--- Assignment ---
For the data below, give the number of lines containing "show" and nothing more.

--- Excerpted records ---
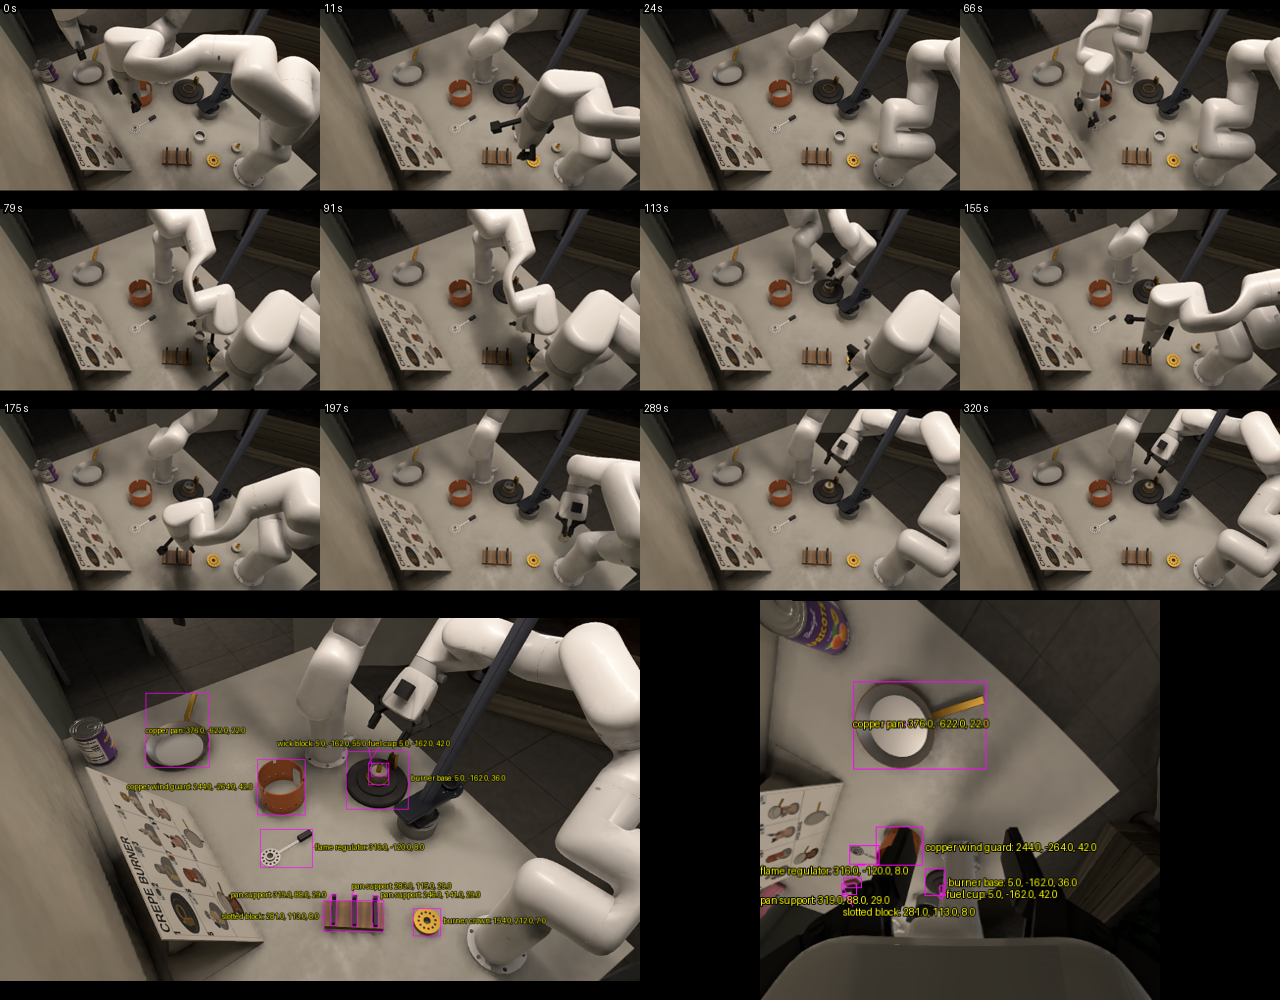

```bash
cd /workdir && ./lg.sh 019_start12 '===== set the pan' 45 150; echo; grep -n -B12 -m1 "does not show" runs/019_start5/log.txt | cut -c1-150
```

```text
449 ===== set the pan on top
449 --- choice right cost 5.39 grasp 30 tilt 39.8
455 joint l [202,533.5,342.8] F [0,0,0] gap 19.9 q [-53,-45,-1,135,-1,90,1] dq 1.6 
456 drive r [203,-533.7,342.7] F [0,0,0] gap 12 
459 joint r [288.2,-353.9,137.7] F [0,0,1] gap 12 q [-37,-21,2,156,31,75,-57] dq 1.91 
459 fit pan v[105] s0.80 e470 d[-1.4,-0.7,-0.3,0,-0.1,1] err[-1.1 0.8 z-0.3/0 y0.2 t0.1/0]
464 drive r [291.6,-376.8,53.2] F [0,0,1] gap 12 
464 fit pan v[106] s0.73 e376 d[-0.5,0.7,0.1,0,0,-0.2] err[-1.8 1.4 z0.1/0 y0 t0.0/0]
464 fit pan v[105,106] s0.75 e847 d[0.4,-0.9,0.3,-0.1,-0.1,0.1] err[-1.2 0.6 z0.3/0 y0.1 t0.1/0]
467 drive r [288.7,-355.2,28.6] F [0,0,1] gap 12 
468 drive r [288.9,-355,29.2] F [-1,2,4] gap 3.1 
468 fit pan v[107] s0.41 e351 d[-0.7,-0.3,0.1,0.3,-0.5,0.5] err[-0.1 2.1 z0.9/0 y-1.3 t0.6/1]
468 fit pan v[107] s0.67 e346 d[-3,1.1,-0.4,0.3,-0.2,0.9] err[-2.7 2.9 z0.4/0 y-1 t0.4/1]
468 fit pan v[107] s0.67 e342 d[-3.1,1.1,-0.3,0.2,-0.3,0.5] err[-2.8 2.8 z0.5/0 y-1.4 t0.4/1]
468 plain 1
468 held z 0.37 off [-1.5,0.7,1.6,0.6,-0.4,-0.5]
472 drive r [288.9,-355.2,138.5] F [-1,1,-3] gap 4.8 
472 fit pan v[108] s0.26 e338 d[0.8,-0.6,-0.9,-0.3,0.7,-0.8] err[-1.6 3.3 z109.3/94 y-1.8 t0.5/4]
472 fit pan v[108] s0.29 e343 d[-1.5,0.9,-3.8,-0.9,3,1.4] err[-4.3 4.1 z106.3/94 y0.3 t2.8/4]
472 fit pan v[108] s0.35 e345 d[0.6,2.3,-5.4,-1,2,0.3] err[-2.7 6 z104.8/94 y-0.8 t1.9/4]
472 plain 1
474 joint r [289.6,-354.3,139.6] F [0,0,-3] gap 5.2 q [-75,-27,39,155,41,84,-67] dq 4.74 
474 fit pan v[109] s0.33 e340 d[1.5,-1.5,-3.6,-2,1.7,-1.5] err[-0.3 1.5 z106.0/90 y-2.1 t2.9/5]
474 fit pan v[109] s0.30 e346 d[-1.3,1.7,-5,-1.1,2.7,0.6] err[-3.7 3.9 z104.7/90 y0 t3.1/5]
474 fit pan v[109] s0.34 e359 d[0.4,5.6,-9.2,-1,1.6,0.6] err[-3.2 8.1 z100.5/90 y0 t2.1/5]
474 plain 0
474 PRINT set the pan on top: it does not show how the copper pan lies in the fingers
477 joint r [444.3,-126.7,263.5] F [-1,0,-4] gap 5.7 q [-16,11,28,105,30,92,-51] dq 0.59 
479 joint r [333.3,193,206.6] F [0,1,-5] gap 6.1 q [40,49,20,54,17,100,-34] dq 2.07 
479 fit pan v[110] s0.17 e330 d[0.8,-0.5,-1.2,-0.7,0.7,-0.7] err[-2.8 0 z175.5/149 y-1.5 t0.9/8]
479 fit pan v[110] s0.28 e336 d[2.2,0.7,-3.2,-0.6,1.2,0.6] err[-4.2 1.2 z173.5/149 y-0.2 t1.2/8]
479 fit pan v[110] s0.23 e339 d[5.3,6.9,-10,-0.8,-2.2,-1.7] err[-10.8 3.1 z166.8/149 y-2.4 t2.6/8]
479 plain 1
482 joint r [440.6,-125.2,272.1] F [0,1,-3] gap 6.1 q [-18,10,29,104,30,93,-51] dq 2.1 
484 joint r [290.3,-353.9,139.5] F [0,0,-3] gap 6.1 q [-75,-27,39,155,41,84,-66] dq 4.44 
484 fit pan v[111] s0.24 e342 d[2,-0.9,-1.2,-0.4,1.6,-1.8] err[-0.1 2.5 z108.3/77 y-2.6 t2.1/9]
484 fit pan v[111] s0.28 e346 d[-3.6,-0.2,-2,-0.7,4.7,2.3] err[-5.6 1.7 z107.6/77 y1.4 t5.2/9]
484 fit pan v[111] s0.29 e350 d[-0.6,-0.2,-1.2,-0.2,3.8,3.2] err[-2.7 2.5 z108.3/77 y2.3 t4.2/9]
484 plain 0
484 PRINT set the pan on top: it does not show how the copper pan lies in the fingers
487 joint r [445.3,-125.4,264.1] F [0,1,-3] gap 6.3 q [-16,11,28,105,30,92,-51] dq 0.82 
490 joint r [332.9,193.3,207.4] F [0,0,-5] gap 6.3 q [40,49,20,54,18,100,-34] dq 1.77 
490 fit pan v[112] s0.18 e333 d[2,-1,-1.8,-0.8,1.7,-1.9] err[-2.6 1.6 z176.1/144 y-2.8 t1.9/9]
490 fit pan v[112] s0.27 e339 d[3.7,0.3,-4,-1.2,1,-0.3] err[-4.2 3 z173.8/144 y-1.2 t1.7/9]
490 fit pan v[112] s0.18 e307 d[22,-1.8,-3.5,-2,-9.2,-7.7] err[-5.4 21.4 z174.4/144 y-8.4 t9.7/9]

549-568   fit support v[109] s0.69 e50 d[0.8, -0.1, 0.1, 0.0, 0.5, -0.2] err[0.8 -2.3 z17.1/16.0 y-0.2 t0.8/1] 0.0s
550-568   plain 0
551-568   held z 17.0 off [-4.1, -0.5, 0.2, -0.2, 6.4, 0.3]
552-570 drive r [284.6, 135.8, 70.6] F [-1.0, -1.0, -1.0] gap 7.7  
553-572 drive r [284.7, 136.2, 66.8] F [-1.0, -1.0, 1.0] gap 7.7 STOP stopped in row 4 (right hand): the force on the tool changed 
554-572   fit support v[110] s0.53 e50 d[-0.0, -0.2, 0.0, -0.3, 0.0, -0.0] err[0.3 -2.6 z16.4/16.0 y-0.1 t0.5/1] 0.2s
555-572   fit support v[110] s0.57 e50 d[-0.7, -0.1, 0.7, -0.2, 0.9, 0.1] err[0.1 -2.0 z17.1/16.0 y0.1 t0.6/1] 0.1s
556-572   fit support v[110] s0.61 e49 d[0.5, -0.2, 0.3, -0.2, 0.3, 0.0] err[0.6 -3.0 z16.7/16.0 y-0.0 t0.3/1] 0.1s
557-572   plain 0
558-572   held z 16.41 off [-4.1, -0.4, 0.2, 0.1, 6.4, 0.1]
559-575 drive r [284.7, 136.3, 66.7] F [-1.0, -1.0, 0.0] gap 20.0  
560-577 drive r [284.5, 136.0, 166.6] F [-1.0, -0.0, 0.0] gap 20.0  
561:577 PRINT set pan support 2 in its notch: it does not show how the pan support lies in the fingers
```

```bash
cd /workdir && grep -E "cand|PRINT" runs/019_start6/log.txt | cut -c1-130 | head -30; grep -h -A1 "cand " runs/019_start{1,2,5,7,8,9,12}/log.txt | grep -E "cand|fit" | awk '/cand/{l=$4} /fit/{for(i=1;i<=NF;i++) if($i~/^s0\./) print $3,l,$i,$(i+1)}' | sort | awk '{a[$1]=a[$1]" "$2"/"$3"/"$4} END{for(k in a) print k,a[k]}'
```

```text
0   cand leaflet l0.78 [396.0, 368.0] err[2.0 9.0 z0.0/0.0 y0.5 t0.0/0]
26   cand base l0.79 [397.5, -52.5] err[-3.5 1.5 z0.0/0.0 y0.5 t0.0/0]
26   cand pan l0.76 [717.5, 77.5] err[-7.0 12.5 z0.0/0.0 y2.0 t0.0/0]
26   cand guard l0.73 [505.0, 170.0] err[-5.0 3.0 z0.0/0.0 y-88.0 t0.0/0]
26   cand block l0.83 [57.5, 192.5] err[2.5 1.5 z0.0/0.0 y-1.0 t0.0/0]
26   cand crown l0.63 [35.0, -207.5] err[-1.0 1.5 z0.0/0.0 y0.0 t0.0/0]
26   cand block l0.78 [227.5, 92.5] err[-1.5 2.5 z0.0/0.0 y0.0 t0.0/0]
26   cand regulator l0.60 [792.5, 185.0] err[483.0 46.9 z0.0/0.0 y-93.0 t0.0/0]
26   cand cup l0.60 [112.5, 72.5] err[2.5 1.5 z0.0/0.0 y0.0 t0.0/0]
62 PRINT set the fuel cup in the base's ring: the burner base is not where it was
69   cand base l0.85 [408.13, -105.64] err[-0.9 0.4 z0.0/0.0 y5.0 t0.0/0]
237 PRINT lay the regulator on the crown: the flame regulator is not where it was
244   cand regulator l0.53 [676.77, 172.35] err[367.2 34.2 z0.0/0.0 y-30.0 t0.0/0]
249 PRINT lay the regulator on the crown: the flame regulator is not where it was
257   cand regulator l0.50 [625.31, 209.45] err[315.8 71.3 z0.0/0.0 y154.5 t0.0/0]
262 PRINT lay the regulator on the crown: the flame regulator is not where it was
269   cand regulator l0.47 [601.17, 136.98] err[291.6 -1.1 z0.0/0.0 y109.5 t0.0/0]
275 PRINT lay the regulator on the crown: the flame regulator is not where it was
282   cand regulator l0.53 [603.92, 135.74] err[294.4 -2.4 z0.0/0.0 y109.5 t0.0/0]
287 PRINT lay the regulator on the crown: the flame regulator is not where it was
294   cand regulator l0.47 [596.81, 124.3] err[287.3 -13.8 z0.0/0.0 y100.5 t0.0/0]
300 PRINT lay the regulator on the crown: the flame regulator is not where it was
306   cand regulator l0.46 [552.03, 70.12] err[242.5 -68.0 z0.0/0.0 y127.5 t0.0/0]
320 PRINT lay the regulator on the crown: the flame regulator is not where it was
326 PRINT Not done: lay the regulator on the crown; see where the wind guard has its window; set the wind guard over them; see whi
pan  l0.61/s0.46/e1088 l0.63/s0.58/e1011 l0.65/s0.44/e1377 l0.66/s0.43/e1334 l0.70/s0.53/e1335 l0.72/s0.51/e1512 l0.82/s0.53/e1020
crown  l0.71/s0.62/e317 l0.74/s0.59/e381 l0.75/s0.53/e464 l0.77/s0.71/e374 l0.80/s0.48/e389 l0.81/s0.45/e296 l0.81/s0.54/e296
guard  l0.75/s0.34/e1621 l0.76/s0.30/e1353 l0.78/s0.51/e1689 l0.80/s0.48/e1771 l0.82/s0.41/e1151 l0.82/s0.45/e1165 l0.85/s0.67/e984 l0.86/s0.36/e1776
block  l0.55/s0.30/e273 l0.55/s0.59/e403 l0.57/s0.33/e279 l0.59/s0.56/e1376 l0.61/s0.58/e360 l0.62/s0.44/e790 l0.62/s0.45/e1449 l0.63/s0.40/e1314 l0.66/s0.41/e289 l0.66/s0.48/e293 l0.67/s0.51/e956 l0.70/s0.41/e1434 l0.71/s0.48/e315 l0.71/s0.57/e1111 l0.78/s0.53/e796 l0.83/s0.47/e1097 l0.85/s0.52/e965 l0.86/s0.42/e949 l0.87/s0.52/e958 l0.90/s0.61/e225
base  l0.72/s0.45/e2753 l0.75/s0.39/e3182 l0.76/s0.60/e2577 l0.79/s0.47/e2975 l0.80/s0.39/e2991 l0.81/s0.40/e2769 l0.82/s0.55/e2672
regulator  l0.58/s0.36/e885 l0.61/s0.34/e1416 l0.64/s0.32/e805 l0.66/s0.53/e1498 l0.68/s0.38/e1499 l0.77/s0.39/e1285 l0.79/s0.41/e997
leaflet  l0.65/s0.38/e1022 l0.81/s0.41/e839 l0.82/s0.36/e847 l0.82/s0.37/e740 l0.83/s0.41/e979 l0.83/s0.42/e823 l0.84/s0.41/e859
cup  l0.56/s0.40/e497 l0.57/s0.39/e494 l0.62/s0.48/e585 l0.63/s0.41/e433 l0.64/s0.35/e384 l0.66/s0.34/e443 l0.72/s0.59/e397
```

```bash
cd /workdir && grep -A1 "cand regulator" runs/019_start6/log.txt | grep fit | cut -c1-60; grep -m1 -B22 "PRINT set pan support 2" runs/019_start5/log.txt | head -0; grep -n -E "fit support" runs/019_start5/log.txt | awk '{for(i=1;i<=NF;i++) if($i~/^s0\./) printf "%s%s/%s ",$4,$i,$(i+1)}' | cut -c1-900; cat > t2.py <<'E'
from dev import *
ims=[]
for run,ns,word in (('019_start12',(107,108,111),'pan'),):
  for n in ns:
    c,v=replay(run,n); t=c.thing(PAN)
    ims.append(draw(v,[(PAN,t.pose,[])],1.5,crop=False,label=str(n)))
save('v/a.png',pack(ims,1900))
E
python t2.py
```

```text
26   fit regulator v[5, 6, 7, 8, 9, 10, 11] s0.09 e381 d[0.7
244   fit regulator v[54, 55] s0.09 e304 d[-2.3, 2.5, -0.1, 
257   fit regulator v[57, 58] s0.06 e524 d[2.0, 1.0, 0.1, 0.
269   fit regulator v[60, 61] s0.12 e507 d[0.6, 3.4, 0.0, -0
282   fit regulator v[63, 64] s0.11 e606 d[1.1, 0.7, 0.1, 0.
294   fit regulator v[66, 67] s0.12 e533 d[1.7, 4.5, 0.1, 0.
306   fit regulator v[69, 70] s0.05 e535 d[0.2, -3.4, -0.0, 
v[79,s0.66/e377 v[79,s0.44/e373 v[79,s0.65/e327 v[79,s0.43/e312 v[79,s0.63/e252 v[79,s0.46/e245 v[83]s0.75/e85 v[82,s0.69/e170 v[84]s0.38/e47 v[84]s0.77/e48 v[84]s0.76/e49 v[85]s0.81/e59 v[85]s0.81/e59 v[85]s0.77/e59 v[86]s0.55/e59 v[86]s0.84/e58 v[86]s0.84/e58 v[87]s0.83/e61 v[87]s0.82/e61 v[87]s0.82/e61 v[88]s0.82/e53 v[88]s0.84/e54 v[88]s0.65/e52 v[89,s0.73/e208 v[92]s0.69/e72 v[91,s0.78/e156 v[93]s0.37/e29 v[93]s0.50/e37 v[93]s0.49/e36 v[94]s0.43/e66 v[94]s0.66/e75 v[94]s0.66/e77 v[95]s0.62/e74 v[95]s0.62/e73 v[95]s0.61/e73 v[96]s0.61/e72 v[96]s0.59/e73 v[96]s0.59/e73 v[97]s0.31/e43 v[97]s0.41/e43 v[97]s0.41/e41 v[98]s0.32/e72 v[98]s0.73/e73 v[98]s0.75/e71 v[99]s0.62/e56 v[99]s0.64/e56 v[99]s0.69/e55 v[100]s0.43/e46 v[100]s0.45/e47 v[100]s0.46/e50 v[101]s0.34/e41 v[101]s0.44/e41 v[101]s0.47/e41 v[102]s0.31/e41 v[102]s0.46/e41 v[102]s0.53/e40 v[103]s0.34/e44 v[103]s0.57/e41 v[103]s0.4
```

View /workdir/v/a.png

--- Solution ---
4